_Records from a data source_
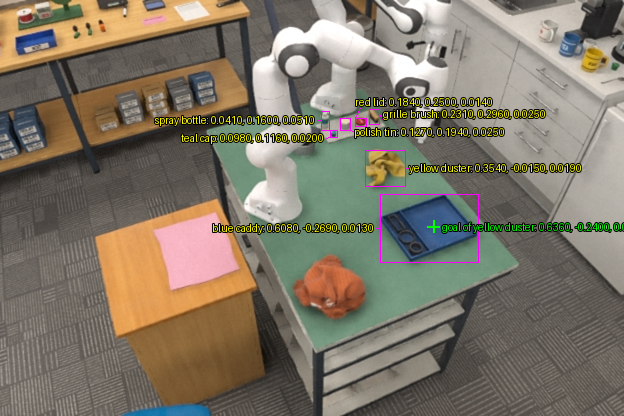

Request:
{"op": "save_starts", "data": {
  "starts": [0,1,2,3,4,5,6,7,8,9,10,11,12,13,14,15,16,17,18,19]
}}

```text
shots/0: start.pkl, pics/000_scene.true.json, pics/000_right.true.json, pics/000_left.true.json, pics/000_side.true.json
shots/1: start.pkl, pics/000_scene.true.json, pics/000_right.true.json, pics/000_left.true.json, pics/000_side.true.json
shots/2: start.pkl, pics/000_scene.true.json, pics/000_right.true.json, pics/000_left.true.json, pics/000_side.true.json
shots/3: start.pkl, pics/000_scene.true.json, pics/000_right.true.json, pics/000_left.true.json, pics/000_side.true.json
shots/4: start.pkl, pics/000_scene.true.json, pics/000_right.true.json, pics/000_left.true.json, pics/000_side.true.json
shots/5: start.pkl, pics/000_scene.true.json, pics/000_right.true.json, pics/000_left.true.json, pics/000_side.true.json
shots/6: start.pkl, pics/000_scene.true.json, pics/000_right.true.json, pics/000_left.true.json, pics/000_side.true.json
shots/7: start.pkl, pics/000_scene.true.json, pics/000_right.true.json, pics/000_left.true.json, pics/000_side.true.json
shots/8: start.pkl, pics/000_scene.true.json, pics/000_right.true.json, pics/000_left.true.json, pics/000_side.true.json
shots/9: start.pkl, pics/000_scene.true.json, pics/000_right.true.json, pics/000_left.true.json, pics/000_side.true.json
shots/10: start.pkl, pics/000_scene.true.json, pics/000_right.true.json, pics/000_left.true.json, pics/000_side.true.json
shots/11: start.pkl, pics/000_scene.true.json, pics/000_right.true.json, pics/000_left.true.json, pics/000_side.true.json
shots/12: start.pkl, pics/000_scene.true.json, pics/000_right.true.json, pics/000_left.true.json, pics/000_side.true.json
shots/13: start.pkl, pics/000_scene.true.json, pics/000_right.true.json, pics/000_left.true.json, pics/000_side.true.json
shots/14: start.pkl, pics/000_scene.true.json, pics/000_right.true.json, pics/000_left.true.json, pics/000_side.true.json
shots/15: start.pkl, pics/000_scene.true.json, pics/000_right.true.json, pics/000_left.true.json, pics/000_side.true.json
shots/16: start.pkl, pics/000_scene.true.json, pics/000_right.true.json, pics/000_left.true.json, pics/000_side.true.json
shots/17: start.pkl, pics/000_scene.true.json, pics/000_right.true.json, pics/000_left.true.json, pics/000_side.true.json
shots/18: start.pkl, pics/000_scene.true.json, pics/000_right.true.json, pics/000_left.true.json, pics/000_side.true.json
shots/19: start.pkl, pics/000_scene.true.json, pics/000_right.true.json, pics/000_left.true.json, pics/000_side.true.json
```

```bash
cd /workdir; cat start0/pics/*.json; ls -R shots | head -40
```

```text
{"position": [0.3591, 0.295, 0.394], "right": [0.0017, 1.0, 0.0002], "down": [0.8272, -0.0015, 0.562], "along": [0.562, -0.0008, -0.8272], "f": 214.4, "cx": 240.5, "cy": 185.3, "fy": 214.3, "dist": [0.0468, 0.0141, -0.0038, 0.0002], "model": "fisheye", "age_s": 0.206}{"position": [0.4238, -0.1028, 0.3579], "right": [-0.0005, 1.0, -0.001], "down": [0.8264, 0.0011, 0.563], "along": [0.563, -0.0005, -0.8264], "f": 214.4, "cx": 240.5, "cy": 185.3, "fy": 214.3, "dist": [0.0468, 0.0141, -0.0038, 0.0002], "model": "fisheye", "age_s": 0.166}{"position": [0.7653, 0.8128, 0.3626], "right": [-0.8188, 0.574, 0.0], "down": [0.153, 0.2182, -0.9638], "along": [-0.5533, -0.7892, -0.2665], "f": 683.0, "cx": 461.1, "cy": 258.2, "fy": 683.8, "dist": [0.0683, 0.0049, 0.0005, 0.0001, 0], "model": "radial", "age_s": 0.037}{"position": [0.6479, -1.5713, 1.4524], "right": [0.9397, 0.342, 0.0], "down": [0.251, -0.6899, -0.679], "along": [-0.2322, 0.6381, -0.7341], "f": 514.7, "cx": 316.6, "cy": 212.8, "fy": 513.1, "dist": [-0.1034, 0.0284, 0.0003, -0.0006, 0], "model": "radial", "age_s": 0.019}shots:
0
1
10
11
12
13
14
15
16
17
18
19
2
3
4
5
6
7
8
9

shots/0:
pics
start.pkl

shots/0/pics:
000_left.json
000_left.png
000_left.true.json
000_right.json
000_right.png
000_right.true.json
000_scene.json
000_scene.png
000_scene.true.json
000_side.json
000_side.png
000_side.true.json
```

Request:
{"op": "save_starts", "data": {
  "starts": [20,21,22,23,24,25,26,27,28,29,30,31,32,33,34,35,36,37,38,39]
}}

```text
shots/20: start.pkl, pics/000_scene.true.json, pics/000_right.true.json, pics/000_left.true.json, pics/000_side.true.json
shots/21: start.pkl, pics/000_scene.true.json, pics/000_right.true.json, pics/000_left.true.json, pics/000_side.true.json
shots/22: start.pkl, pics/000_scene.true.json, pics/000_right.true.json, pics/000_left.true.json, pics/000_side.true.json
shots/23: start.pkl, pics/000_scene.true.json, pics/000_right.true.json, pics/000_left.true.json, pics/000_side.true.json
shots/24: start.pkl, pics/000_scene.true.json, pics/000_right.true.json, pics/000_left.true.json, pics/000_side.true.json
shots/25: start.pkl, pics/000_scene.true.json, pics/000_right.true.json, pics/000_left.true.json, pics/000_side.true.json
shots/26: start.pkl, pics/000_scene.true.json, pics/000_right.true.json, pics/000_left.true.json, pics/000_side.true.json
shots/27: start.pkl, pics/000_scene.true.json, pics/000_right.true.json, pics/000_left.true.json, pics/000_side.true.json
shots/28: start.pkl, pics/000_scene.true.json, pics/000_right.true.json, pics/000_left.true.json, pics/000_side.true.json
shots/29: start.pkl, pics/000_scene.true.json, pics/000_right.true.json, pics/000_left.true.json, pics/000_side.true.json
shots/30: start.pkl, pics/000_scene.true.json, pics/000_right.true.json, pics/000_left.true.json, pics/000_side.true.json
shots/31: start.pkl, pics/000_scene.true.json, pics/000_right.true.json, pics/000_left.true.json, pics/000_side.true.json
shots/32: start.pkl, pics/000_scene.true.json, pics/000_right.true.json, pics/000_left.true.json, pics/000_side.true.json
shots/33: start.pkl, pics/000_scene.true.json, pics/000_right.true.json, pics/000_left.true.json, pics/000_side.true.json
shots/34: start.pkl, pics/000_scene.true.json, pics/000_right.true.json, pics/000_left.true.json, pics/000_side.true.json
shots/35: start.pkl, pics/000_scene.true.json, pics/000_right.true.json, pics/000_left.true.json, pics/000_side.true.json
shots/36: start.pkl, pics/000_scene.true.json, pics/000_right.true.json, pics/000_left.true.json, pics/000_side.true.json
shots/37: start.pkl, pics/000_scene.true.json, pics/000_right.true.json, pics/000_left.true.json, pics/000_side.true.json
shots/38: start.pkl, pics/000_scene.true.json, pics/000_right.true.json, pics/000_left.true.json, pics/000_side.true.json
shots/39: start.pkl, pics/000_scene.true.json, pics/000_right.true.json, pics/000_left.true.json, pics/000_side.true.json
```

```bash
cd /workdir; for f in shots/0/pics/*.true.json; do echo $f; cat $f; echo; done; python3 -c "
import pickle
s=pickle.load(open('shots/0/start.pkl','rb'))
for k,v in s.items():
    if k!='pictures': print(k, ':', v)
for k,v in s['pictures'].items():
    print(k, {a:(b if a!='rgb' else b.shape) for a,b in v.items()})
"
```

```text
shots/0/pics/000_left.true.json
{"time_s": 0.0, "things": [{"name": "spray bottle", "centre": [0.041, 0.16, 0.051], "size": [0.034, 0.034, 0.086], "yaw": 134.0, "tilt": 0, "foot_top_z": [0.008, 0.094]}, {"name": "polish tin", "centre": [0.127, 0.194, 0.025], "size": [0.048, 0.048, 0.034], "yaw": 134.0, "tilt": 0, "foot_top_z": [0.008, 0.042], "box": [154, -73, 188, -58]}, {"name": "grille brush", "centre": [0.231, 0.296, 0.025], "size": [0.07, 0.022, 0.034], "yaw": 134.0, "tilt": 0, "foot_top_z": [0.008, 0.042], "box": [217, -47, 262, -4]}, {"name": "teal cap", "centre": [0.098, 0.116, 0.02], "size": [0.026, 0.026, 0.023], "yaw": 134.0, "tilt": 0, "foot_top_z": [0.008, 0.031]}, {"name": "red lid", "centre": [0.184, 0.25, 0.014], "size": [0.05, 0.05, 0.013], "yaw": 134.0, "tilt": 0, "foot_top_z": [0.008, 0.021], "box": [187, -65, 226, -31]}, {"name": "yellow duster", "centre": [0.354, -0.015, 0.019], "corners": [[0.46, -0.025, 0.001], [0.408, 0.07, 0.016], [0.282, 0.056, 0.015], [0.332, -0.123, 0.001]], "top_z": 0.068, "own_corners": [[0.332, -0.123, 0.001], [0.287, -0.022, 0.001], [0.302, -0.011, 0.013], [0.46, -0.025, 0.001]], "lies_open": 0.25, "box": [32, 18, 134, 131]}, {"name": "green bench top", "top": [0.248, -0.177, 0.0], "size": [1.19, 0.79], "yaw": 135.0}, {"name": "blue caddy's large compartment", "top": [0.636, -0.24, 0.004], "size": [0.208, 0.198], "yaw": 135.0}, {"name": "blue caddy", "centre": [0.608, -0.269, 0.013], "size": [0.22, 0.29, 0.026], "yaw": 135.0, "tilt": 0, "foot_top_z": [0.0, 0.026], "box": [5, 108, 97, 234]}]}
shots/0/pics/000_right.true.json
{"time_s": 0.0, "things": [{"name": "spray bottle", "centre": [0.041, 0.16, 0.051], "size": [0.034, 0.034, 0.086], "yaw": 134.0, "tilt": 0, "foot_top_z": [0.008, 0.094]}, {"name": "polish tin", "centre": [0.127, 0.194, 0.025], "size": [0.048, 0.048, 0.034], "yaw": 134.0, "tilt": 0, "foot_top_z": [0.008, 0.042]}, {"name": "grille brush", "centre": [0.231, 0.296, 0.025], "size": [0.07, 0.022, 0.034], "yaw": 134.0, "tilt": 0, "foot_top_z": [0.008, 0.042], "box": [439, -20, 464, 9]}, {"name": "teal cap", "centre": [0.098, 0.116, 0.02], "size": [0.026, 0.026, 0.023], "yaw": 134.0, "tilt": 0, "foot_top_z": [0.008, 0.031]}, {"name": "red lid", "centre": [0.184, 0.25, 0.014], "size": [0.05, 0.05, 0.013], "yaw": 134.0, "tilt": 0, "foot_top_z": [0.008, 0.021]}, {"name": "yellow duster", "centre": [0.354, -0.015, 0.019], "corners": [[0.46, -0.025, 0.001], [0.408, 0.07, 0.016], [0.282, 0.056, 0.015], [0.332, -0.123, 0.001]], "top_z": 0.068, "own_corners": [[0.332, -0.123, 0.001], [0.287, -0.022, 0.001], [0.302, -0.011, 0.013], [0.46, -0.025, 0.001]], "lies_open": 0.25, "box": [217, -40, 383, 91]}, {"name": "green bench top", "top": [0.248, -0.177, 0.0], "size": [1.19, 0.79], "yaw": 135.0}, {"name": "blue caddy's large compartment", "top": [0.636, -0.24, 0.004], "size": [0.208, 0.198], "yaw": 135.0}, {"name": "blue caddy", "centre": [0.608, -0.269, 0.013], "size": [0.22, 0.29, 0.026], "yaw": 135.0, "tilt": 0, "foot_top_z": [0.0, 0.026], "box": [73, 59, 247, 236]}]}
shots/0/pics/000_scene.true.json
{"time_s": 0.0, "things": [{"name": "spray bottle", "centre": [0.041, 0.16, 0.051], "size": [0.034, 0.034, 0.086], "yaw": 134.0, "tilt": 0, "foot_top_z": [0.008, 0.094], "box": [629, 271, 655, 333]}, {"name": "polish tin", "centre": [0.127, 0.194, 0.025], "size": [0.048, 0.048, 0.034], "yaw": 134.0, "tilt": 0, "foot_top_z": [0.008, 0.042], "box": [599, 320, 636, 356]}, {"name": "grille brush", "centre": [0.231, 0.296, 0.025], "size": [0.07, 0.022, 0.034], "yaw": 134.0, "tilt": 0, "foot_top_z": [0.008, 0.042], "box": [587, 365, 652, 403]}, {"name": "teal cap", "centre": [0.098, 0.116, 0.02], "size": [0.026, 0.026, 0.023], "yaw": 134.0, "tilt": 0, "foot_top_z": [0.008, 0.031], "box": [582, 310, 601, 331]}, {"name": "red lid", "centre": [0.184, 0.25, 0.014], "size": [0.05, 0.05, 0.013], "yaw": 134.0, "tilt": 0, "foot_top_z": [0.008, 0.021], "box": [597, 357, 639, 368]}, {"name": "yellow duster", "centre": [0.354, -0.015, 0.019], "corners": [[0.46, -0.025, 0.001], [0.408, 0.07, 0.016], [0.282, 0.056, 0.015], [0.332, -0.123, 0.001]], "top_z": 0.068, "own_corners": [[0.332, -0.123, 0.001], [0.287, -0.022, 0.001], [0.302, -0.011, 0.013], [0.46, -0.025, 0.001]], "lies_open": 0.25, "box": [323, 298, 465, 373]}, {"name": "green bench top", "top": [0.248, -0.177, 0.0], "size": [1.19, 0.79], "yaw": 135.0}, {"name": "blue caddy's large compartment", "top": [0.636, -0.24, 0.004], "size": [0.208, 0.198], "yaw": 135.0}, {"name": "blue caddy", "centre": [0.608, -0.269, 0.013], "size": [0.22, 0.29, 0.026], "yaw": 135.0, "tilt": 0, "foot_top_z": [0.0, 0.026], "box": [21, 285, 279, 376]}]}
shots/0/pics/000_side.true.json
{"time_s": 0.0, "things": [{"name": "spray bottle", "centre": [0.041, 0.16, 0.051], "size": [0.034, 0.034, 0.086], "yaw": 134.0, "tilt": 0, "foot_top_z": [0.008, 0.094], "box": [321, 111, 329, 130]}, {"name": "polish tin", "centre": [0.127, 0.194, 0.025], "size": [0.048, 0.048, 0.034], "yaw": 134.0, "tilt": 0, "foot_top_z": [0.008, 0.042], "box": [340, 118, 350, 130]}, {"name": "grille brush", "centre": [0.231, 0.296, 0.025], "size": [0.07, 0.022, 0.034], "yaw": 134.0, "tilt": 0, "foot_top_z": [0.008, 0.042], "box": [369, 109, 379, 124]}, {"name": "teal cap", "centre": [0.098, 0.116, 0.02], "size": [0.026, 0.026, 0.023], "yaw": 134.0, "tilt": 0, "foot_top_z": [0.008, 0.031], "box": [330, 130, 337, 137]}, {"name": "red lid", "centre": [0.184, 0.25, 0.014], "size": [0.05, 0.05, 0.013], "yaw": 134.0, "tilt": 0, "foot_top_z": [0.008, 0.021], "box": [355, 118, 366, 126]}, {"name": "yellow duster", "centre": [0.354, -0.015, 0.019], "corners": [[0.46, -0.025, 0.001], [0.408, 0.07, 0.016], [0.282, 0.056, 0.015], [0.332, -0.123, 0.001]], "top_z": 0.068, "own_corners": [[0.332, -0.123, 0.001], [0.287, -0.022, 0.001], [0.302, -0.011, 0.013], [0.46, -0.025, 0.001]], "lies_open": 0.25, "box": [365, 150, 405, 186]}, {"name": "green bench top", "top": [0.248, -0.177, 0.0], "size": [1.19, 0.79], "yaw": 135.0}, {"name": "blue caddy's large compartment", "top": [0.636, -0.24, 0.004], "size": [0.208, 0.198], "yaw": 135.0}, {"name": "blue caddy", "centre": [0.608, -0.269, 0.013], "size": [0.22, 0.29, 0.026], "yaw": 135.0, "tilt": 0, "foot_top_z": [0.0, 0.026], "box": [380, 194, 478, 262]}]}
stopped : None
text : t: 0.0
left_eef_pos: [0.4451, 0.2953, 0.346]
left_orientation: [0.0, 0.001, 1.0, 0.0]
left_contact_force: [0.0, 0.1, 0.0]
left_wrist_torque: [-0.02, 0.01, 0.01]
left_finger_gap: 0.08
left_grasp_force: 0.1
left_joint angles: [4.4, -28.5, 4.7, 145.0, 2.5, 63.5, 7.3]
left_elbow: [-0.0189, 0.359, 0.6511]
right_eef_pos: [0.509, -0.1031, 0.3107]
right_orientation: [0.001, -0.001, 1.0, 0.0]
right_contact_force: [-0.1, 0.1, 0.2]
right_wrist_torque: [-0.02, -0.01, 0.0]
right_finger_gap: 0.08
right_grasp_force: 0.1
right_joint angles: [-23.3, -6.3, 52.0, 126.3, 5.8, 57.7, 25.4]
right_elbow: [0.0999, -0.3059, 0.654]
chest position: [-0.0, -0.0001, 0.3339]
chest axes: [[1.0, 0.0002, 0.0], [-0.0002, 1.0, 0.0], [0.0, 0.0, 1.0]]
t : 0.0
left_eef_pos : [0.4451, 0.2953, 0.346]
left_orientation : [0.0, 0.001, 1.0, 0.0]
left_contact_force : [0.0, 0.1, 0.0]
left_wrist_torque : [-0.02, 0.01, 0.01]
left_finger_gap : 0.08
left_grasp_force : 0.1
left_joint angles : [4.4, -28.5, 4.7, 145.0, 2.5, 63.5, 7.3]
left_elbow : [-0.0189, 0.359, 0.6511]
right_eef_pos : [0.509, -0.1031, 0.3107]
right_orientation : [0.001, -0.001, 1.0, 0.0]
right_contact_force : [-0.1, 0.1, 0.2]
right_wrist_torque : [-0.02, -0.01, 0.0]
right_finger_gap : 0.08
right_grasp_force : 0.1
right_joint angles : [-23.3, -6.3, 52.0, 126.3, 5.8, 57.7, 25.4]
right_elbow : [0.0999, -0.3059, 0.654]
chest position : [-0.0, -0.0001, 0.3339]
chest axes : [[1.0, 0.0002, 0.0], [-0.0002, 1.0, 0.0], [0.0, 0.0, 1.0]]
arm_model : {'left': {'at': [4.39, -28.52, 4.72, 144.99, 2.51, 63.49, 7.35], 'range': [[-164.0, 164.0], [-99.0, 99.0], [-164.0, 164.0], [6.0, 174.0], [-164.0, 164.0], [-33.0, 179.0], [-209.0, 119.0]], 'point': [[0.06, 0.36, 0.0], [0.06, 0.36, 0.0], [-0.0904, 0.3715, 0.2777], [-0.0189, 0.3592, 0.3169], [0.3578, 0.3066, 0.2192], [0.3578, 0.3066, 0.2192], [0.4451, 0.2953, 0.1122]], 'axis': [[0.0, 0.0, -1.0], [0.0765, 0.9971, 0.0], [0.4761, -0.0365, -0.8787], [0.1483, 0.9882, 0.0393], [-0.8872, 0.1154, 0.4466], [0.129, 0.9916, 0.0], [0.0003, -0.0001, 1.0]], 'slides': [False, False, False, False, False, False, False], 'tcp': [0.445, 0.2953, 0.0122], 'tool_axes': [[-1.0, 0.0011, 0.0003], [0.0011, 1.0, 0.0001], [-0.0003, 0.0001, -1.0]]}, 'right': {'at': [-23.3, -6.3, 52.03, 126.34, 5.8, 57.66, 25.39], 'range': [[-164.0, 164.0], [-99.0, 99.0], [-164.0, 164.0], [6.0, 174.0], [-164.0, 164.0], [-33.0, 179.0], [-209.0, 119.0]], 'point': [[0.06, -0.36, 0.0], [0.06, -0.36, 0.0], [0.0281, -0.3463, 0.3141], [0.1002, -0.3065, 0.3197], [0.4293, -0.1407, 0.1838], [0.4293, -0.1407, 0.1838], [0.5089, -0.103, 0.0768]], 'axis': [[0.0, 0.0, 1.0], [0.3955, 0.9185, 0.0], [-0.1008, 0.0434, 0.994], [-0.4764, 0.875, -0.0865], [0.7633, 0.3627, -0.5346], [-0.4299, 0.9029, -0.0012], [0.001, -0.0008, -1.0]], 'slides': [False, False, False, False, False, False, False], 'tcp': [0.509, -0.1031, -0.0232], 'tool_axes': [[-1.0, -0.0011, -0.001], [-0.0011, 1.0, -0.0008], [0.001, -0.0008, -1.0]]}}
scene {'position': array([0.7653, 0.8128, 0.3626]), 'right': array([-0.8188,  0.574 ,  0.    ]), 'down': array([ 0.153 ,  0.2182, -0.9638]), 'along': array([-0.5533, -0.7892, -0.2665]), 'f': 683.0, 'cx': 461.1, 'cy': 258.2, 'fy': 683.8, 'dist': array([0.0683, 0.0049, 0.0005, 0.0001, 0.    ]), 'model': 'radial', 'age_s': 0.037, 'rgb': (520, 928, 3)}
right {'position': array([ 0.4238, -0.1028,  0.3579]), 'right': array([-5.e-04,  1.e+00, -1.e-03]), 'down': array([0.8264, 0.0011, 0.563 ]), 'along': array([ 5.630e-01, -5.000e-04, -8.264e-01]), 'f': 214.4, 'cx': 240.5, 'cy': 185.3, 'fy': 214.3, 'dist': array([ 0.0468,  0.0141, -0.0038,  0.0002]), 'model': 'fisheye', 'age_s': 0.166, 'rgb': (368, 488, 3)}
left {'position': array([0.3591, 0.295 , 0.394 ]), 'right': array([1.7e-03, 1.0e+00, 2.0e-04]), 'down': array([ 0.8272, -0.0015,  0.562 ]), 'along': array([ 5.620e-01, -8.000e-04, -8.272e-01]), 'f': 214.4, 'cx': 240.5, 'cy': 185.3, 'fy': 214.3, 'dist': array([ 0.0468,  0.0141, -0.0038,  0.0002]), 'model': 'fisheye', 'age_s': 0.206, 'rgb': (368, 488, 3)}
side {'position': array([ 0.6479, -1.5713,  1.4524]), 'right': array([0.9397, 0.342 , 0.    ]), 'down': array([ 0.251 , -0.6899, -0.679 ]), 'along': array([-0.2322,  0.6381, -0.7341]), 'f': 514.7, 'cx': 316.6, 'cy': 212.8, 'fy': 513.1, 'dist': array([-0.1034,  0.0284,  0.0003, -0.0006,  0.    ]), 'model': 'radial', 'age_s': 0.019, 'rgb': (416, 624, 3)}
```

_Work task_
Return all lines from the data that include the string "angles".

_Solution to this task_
left_joint angles: [4.4, -28.5, 4.7, 145.0, 2.5, 63.5, 7.3]
right_joint angles: [-23.3, -6.3, 52.0, 126.3, 5.8, 57.7, 25.4]
left_joint angles : [4.4, -28.5, 4.7, 145.0, 2.5, 63.5, 7.3]
right_joint angles : [-23.3, -6.3, 52.0, 126.3, 5.8, 57.7, 25.4]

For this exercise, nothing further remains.